A: I think we all recognise the benefits of flexible working, especially given the experience of the last few years. And I think there should be recognition that the outputs of many researchers now will be as part of large collaborative efforts. When I first started, even a Nature or Science paper would have just 3-4 figures and no supplemental material. Now these papers are vast, and not everyone can be first or last author even if they make key contributions.
At WCAIR we believe public engagement is a key priority for researchers.
Q: How do we help the science community and general public understand each other better?
A: Going back to David Attenborough, it does help to have some wonderful science communicators in the media, and I think as scientists we can all learn to do a better job of speaking, in a jargon-free way, about what we do and why it’s exciting.
Q: How do we encourage people from communities where there a few science role models to train as scientists?
A: Perhaps demystifying what scientists actually do might help, starting in school but also at the undergraduate level. Spending a week in a real lab, not a practical class. It’s easier to imagine yourself doing something once you know what that something really is.
Q: What do you think scientists need to learn from the public?

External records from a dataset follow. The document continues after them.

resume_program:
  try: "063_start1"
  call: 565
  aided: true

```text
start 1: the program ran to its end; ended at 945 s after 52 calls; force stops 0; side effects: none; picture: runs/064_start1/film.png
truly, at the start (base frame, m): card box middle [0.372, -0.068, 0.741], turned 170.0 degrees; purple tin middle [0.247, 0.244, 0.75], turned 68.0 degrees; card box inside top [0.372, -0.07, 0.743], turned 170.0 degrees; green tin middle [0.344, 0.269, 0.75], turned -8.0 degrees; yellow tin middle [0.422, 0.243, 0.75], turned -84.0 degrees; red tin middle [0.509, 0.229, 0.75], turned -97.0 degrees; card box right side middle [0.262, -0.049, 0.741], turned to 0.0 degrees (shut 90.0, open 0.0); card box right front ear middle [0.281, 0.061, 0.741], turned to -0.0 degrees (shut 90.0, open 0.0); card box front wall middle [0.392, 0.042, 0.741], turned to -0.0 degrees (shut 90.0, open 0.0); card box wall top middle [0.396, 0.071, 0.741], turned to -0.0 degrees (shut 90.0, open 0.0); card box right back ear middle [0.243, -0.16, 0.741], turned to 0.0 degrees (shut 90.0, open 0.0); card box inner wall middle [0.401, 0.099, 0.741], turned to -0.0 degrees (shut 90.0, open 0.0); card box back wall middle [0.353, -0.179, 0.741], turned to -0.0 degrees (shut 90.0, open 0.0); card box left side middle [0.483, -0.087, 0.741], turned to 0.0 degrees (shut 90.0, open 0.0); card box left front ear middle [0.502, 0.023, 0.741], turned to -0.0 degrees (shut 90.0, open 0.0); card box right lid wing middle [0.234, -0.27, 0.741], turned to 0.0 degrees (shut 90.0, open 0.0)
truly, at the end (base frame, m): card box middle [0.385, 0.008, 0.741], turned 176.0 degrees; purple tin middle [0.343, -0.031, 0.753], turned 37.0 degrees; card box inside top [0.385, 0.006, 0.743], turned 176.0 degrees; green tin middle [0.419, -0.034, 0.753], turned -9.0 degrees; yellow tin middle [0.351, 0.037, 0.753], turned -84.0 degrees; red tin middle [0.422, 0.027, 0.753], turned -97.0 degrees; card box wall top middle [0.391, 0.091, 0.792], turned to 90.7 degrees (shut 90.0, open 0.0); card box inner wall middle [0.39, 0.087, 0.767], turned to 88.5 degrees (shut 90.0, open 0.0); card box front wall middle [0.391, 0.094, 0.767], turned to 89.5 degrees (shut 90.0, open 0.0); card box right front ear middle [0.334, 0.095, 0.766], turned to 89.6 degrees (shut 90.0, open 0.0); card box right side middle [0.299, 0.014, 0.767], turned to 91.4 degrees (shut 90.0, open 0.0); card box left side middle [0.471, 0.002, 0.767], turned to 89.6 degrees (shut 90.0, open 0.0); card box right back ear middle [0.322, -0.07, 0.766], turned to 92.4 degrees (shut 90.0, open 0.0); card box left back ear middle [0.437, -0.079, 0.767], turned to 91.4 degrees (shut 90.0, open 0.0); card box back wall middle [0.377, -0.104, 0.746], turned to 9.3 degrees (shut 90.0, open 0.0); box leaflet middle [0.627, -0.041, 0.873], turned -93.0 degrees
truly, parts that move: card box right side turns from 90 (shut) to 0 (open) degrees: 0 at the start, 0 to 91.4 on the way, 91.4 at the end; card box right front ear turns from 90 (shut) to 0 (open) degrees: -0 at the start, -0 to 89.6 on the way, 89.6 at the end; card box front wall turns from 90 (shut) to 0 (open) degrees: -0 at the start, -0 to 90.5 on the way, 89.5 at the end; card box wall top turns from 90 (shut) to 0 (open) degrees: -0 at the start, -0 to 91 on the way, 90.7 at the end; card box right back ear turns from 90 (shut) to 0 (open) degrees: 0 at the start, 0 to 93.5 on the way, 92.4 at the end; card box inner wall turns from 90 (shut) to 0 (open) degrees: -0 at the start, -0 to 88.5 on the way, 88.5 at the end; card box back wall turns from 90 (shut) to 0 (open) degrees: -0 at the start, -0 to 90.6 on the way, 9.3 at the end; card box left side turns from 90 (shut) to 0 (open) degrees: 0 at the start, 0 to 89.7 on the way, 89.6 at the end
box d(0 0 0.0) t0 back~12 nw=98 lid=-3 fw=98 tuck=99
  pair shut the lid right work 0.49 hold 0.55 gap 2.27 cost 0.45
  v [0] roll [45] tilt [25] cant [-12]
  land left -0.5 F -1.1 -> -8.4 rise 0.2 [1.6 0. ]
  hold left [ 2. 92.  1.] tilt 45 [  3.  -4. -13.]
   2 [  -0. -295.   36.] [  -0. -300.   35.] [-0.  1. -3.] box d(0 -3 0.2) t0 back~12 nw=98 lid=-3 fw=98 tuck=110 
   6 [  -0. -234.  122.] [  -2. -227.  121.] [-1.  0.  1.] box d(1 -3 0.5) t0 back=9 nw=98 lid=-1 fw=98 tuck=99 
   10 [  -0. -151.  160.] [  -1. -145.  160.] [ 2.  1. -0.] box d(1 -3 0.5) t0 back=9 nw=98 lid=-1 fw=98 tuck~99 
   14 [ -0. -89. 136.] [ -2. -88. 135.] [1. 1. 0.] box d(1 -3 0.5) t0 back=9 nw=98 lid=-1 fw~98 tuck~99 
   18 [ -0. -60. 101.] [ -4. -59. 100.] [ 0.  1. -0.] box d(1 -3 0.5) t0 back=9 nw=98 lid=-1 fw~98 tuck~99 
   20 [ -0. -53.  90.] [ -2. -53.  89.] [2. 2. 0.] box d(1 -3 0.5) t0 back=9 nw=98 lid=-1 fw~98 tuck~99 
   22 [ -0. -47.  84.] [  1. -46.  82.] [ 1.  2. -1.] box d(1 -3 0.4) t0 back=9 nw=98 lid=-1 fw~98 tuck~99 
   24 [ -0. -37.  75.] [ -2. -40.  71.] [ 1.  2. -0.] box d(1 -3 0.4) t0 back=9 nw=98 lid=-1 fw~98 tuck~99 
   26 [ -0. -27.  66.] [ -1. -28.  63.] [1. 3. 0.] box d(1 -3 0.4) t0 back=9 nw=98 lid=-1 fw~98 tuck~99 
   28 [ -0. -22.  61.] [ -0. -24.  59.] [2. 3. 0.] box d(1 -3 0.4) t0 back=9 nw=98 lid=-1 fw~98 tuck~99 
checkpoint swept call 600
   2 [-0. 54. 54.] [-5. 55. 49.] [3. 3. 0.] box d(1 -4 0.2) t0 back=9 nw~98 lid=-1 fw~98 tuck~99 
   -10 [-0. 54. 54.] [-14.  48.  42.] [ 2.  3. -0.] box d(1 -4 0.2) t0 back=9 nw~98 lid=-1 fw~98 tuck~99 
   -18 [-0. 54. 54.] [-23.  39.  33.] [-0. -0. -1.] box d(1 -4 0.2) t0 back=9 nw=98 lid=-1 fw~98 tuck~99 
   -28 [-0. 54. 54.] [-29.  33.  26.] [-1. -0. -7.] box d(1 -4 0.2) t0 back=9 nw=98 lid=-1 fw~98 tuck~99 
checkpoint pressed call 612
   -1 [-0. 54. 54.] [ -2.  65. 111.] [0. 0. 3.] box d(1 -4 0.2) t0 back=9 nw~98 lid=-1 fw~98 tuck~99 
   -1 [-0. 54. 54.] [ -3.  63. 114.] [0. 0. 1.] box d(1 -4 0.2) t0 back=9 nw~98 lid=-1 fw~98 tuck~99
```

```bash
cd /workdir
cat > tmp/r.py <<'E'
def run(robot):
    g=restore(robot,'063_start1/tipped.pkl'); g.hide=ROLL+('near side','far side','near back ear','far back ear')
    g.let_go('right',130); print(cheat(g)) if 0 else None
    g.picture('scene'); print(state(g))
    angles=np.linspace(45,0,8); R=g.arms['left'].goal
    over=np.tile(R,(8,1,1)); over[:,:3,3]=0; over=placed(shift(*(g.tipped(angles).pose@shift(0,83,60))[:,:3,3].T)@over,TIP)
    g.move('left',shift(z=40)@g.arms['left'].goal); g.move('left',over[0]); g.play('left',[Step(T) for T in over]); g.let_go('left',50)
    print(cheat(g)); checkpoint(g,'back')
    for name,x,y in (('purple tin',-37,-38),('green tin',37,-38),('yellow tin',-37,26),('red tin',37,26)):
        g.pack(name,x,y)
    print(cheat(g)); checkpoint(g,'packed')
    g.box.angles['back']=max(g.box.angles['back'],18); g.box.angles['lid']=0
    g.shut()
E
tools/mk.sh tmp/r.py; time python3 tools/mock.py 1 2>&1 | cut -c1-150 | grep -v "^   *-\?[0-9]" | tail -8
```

A: What are the problems that need solutions, what are the unmet needs.
Q: Is there a science/natural world fact or concept (maybe) from another scientific field which excites/astounds you or blows your mind?
A: I just learnt yesterday (watching Richard Osman’s House of Games no less) that the human body has 60,000 miles of blood vessels. I was way off.
Grew Up: Malaysia (kid), Singapore (teenager), Melbourne (late teens), after that in theory I’m an adult.
Favourite Book: It has to be The Hitchiker’s Guide to the Galaxy, and probably anything by David Mitchell (the writer).
Favourite Film: Moneyball.
Favourite Box Set binge: I know I’m not alone here, but The West Wing
Favourite thing to do at the weekend: I’ll watch almost any sport – football, cricket, baseball, whatever is in season.
Desert Island Luxury: A towel (see Q2).
Which record would you save from the incoming Tay tide: I only have five actual records. Under those circumstances, Closing Time by Tom Waits seems appropriate.